Acuity runs two segments that divide its business roughly by how customers buy from it. The Acuity Brands Lighting segment (ABL) is the traditional core: designing and manufacturing fixtures and controls sold through distributors to contractors and directly to large building owners. That segment generates the majority of revenue. The Acuity Intelligent Spaces segment (AIS) is newer and smaller but faster-growing; it comprises software platforms, occupancy sensors, audio-visual systems, and cloud-based management tools that sit on top of physical infrastructure. AIS is where the company is betting on higher-margin, recurring revenue streams as buildings move toward connected systems.

Why does Acuity matter in its market?

Acuity is one of the largest lighting manufacturers in North America and a significant player globally. It captured that position through acquisitions: starting with NSI’s purchase of Lithonia Lighting in 1969, then Holophane in 1999, then Juno from Schneider Electric in 2015. The company’s scale gives it leverage with distributors and contractors. Its brand portfolio lets it serve diverse customer segments from low-cost commodity fixtures to premium architectural systems. As buildings electrify and upgrade to LED technology, and as commercial real estate increasingly demands smart building features, Acuity’s installed base, relationships, and control over the supply chain position it to capture upgrades and sell into the growing market for building intelligence platforms.

How should investors think about Acuity’s future?

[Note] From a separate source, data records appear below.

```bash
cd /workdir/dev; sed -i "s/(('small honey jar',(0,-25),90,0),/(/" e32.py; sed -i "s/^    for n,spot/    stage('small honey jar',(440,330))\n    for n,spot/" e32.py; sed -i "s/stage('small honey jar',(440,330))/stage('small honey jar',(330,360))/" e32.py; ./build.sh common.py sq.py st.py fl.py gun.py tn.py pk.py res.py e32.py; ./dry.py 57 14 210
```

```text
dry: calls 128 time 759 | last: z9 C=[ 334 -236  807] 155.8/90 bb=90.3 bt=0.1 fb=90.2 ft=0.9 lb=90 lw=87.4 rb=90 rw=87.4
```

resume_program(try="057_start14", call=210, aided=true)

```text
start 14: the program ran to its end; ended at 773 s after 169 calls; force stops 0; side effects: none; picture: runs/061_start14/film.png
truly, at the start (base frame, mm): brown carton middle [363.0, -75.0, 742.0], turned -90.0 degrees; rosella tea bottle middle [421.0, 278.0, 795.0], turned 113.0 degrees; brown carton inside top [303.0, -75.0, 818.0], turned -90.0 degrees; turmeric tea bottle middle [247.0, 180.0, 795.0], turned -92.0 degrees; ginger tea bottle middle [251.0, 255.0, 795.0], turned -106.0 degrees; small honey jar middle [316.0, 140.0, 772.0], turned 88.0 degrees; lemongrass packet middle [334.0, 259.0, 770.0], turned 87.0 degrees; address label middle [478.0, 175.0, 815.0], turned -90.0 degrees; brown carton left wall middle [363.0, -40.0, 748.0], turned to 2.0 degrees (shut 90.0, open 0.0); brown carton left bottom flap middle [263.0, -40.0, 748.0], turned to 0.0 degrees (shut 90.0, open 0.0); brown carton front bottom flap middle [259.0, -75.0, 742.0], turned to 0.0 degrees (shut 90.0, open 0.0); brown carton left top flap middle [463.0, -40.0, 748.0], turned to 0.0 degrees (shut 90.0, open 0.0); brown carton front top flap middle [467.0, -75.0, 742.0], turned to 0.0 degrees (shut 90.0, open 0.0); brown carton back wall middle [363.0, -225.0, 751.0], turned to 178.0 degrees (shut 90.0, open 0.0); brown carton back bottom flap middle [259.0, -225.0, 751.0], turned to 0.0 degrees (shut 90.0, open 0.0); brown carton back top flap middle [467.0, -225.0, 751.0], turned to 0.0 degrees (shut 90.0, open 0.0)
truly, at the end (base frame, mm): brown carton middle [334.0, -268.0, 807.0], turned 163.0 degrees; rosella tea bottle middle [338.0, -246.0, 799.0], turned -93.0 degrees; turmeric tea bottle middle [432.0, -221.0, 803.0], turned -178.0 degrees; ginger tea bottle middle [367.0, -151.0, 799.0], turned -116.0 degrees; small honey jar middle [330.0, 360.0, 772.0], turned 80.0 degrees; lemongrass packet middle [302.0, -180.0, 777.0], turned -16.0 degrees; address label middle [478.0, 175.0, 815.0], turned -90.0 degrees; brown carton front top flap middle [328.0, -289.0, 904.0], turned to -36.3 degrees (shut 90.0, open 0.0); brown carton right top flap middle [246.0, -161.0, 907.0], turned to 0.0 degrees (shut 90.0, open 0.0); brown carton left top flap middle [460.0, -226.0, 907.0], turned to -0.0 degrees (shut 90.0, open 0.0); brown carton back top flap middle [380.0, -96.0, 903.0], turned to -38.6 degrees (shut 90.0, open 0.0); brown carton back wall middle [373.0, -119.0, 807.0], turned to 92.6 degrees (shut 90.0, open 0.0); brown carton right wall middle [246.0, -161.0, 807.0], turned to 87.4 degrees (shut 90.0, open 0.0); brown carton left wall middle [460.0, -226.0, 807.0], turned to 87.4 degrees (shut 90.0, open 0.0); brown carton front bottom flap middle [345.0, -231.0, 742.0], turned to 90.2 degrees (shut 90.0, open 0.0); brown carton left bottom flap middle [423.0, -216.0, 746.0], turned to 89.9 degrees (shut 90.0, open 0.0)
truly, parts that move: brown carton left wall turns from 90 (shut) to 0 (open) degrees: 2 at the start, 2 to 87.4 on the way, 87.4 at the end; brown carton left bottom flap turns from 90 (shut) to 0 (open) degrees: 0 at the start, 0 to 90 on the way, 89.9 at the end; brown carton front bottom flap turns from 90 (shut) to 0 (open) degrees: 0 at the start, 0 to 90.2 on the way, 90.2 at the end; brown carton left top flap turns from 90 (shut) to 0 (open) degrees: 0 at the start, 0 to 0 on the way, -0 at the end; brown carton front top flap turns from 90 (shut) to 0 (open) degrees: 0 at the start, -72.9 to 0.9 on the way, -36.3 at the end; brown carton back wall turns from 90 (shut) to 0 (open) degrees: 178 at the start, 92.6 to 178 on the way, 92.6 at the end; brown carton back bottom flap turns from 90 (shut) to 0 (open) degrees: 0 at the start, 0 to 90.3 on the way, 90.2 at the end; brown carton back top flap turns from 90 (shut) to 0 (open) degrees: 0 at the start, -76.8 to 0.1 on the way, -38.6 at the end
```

The company faces the classic problem of a cyclical capital-goods manufacturer: earnings swing with construction activity and commercial real estate cycles. But it also holds several structural tailwinds. LED conversion, energy efficiency standards, and building electrification create steady replacement demand. The shift toward intelligent buildings and ESG-focused property management opens a path to software and subscription revenue, historically inaccessible to lighting manufacturers. Acuity’s ability to convert its installed base into a captive customer base for controls and software—rather than competing purely on fixture price—is the strategic pivot management is executing. Investors should track both the cyclical demand for traditional lighting and the traction of the AIS segment as indicators of whether that transition is working.